In hindsight, it was their readiness to create opportunities for themselves, and the ability to think creatively about their situation that made the difference: “I thought, if we don’t get an opportunity, then we will go and knock on opportunity’s door.”
Singaporean society is largely predisposed to believing that taking a risk to do something that hasn’t been done before is not the wisest choice. Too often, going against social norms in society—rejecting a job that provides a stable income or taking an unconventional approach to life—is met with scorn or distaste.
Such was Jonathan’s experience with people’s reactions to his career choice.
“People will be like, why do you want to do this? Can’t you just follow everyone else? (It’s) not just about the circus but also in the way I act.”
To which he would retort: “Why would I want to follow a rule that doesn’t make sense? In Singapore, I notice that we always want to follow and try not to stand out … but when a rule doesn’t make sense to me, I will speak up about it.”
Breaking stereotypes, to Jonathan, means choosing to stop living in a bubble. Risk is a self-perceived restriction, not actual hardship. It might be comfortable to live in your own reality, but a life based on assumptions is actually scarier than risking the unknown.
He points out how it took a whole pandemic for everyone to know that times will always be uncertain, something which he has been trying to explain to those who continue to question his career choice. No one can ever be fully secure in anything, and therein lies the thrill of living.
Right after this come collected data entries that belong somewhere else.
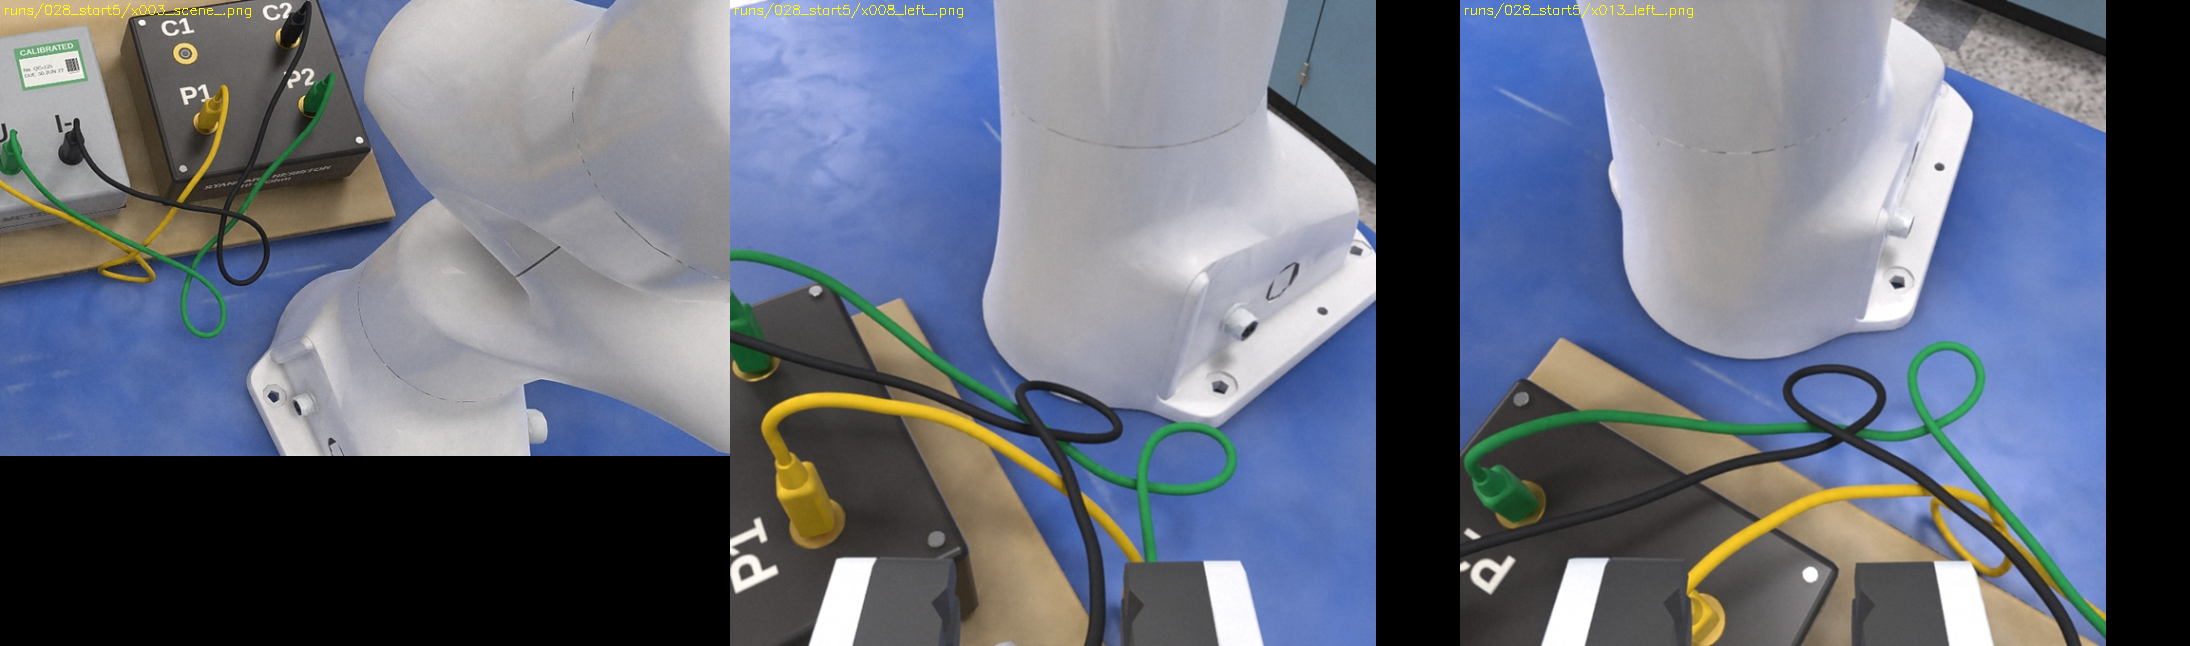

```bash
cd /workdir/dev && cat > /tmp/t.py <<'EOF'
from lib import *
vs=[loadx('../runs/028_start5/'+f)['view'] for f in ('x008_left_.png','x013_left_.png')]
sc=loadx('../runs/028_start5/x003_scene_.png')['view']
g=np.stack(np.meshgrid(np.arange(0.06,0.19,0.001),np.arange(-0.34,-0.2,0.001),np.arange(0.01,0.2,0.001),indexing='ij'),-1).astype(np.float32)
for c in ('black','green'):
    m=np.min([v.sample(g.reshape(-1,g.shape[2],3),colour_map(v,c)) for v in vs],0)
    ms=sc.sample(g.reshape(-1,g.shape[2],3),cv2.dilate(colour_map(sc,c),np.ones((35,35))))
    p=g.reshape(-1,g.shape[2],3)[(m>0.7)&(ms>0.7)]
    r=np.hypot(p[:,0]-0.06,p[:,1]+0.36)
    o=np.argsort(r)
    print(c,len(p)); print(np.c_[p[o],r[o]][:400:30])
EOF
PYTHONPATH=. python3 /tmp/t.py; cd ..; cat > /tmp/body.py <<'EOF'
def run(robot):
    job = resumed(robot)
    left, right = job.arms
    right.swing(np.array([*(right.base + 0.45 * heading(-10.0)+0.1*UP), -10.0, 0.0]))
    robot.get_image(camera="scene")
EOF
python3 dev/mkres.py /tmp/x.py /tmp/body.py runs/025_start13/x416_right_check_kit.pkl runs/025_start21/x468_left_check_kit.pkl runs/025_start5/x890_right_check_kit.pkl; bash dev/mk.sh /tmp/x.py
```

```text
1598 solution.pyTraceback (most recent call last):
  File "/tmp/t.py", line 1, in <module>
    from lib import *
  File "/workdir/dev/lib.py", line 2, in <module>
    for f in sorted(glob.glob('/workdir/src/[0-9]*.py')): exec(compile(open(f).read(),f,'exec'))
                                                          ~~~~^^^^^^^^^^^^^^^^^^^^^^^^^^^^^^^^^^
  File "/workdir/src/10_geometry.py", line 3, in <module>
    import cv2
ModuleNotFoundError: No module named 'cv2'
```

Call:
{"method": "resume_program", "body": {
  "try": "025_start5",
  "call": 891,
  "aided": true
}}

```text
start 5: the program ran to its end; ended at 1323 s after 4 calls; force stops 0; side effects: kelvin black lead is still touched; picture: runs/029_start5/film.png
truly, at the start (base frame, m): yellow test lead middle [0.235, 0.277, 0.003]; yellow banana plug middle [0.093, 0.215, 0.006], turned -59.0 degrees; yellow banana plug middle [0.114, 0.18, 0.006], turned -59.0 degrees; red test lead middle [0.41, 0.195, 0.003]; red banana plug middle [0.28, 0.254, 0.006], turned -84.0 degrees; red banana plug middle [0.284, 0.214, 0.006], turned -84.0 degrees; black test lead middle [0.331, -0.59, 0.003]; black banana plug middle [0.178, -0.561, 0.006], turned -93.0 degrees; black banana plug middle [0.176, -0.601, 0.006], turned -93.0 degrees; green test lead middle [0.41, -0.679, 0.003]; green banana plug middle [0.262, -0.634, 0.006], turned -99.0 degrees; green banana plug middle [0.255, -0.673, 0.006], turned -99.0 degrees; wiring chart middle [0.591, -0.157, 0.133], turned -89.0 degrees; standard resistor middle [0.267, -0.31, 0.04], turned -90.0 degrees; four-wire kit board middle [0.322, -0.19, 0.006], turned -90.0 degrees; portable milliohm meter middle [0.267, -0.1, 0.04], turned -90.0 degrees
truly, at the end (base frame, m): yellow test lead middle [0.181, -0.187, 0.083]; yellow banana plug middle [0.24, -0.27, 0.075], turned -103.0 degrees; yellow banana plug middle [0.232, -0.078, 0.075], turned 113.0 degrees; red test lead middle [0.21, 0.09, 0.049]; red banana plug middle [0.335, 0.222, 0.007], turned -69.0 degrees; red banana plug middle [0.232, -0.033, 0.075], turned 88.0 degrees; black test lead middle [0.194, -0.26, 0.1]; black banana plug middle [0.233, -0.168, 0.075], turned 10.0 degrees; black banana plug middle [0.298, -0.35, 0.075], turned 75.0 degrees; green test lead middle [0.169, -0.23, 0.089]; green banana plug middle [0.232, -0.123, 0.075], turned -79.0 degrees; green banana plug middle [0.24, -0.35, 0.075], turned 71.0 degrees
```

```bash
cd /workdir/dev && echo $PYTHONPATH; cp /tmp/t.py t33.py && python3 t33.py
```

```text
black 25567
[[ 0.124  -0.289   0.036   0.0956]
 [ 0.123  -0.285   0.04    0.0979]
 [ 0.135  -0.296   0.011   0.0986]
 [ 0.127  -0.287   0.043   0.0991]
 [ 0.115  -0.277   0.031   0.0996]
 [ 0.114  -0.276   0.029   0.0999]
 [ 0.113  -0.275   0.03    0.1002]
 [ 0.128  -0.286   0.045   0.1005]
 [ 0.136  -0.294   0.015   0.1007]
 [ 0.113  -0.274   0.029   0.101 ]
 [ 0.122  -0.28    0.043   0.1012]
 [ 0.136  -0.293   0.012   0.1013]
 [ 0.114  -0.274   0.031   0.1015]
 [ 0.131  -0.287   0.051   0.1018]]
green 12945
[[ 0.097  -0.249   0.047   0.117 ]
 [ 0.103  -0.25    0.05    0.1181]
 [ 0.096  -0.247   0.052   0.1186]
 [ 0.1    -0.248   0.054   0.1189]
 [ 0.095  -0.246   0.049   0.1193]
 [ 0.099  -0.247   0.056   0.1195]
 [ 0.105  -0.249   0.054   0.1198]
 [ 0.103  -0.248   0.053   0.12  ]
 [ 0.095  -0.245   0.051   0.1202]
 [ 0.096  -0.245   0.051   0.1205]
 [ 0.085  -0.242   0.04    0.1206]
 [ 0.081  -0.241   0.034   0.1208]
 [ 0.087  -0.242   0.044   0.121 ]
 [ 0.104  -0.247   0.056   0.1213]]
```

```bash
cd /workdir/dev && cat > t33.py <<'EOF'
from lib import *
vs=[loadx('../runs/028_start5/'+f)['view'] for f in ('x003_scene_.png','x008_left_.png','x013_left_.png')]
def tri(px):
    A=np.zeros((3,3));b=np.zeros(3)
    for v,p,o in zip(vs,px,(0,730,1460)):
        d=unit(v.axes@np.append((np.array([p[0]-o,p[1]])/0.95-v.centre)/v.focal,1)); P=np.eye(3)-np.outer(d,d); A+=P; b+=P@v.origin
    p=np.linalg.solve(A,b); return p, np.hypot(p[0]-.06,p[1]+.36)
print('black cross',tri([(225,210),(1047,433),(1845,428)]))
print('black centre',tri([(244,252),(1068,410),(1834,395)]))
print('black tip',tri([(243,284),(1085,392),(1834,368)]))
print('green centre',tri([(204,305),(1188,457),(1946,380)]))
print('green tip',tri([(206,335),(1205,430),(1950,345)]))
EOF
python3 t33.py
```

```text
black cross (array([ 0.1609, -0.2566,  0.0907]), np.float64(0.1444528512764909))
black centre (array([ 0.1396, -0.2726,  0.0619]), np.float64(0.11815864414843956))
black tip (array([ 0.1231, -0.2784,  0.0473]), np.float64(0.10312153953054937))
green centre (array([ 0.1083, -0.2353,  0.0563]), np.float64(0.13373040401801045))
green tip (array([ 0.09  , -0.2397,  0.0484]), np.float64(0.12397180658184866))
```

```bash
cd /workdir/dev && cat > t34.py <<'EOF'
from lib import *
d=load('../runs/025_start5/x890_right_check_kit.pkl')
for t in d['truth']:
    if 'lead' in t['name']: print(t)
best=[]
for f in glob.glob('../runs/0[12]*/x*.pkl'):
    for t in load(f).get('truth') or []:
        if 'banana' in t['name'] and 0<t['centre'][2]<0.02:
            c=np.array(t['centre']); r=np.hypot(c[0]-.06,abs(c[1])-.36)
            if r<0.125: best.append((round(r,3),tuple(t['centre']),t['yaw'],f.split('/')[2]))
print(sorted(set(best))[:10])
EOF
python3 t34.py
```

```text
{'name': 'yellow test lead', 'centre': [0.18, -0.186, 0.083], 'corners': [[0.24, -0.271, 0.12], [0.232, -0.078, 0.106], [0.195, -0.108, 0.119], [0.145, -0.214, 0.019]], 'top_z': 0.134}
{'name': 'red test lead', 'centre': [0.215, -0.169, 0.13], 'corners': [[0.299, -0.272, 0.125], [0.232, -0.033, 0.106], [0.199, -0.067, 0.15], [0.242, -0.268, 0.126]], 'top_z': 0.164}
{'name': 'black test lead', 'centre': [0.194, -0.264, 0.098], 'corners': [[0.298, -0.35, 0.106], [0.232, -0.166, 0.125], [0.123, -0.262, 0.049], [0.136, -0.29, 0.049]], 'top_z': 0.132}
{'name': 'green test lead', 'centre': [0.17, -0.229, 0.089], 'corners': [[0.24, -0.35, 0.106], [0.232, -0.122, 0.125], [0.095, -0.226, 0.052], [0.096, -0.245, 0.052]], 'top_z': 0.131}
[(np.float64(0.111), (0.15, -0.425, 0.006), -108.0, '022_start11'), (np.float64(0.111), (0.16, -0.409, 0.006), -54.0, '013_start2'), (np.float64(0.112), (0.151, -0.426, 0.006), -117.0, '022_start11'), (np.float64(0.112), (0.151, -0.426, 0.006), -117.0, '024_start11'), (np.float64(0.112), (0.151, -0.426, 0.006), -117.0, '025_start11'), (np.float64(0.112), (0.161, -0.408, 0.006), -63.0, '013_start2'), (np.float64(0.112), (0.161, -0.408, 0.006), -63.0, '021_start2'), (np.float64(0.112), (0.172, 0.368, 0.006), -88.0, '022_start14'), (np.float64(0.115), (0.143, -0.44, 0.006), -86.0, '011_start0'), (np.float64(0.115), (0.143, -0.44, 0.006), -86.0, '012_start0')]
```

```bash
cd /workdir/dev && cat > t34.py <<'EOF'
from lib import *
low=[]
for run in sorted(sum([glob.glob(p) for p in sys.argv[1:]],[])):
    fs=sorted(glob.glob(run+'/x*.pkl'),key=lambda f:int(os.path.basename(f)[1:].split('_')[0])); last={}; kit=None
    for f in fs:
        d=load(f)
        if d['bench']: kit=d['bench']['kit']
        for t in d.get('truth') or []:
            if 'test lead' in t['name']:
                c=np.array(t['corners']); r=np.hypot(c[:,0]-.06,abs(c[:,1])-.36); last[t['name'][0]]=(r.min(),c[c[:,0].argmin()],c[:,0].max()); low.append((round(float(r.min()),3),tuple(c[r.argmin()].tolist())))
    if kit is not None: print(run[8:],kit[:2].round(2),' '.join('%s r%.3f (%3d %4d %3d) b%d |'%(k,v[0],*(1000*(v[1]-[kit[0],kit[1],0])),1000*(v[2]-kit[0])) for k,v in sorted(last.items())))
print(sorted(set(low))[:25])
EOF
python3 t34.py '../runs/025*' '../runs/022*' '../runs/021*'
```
“For me, I always sit down and think. If I planned already, even if I’m uncomfortable, I’ll just do it. Because my question is whether I will die or not. If you don’t, then just do it.”
Risks and precarity can mean different things to different people, but choosing to work on yourself despite the uncertainties makes it possible to look back on life and say: I’ve made the best use of my situations even if they were imperfect.
“The rules you set for yourself stop you from doing a lot of things … I used to think that the arts are for rich people, and as a low-income boy, who is uncouth, I too couldn’t speak like how I’m speaking now. But through taking risks and questioning, that’s how I really grew,” he reflects.
In 2021, improvisation will be key to survival. And in a way, all of us are artists like Jonathan. Having made it through 2020, we are acclimatized to navigating difficult situations. And therefore, as long as we are willing to be creative, it is possible to make something valuable for ourselves even as we continue to face life’s uncertainties.